I am going to try Daylesford out. The Flyer Gnomes are "in the picture".

I got to my office by 8:15, was alone in the elevator, and could jog
up the stairs into the lobby with dodging people.

Friday, September 12, 2008

Fielding On Rails

To distract me from looking at too much production Akamai data, Greg
gave me an Untangled posting on notification architecture. I was
considering a mental picture of what Roy means by "inverse economy of
scale" for PubSub. I assume he is referring to cost function C(n,m) of
consuming clients n and rate of messages m and that cost increases
versus decreases with HTTP REST style architecture along the n and m
domain. I also think that as n increases C inflects at certain points.
I will have just wait for Roys upcoming posting.

Thursday, September 11, 2008

Seven Years Ago Seven Months Ago

Seven months ago today I started at Comcast. It's 11:37PM and I am on
the R5 passing Narbreth. Train is filled with chatty, giddy college
kids, more than a few intoxicated. I hope they get off soon at
Villanova. I guess I was that annoying 20 years ago when first
semester freshman year was a reckless abandon. This evening was
Comcast Interactive Media all hands at The Hub. My boss called out my
name while referring to overall improvements because I have been
looking through logs for errors. I am glad to have a shout-out and he
was a gentleman for making mention. Now if he had only said, "if we
fixed the errors Matt found it would increment the number on the
bottom line"...I may have had a couple of folks wanna meet me
afterwards. I am pretty sure most folks think I enjoy watching grass
grow. No booze was served. Here comes the Paoli stop...and my
Brazillian taxis driver who drives my RSX more than I do. Why she
thinks that shifting constantly is necessary to keep the engine
running ... 12:21AM I will have pretend it's still 9-11 and roll this
posting back a bit. It seems like years ago that started this new job.

Seven years ago I wouldn't have pictured myself working in a
skyscraper. I was working from home, living on West Coast hours on the
JATO engineering team. My sister woke me and had me turn on the TV.
What a terrible day. It seems like it was yesterday.

Thursday, September 04, 2008

Evito Signum Ter

I didn't initially realize why I found work so tedious today. Then Gmail provided this moment of clarity. I am just bored out of my freakin skull because the novelty wore off 10 years ago to the day.

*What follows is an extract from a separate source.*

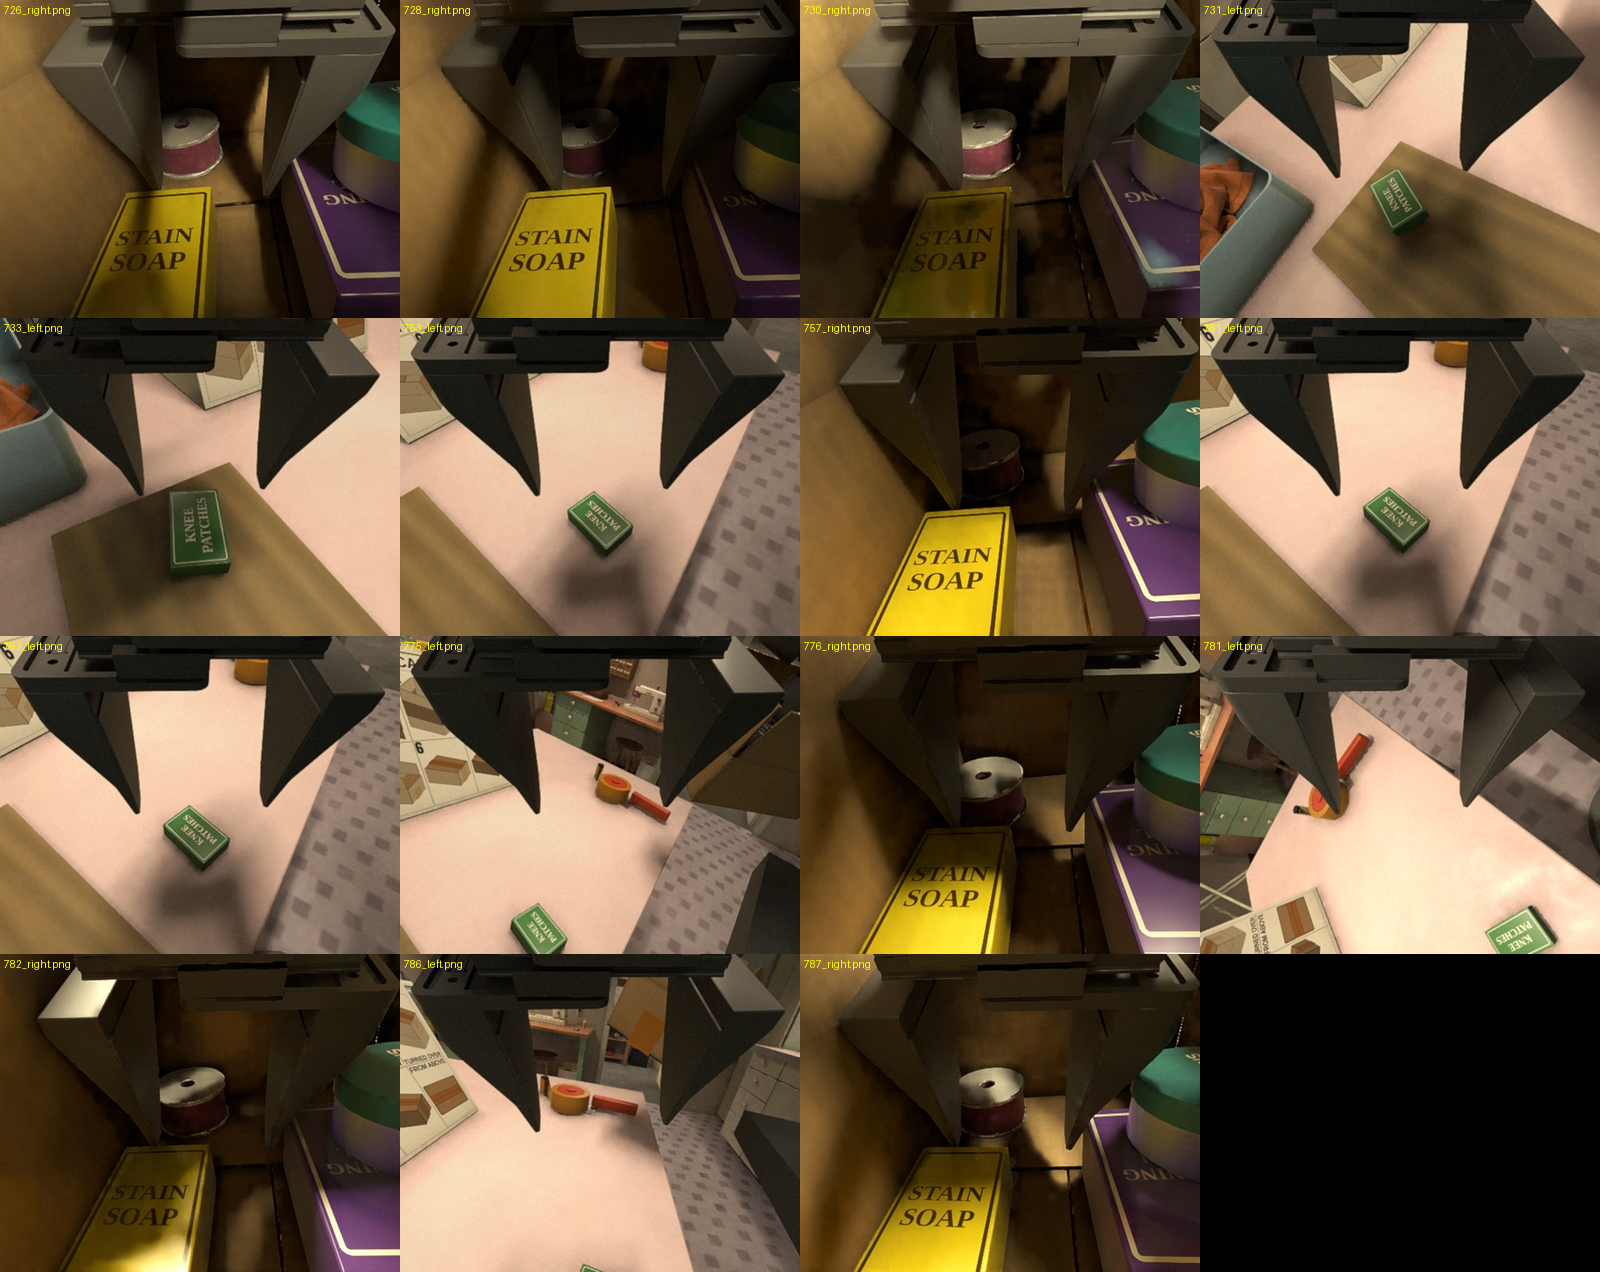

I had not totally forgot that I had been consulting at IBM Interactive Media in the Fall of 1998. Same brittle Java application server issues...different "Interactive Media". If I disposition another fubar Java application server and have to spend more than a minute teaching people how uncomplicated it is . . . I will . . . I W I L L

. . . I will go into work tomorrow and explain it for the 1000th time. I just can't help myself. Java developers are not blissfully ignorant but rather innocently unburdened with what I know could have been.

From NetDynamics

Wednesday, September 03, 2008

Missing Vertical Swath on Comcast HD Channels

Starting about a month ago, all HD channels including HD VOD display a green sidebar on the right. Below is an picture taken with iPhone of the right side of Sunrise Earth this morning. I estimate this to be just over 1cm wide on my 52" Sharp AQUOS. There is another issue too

From 2008 Finding Momentum


On the left side of the HD picture there is a 3cm wide sidebar of pixelization which makes it look like a strip of clear packing tape is up and down the whole side of the screen. Seriously, I suspect that anyone with plasma screens would get burn in from this - certainly the green sidebar.

From 2008 Finding Momentum


When I look at it more closely it appears that its not pixelization but a missing vertical swatch of the image...about 1cm long. Perhaps what is happening is that this swatch is clipped and the whole images slides over the left causing this hairline alias 3cm in from the left and green filling in the gap on the right.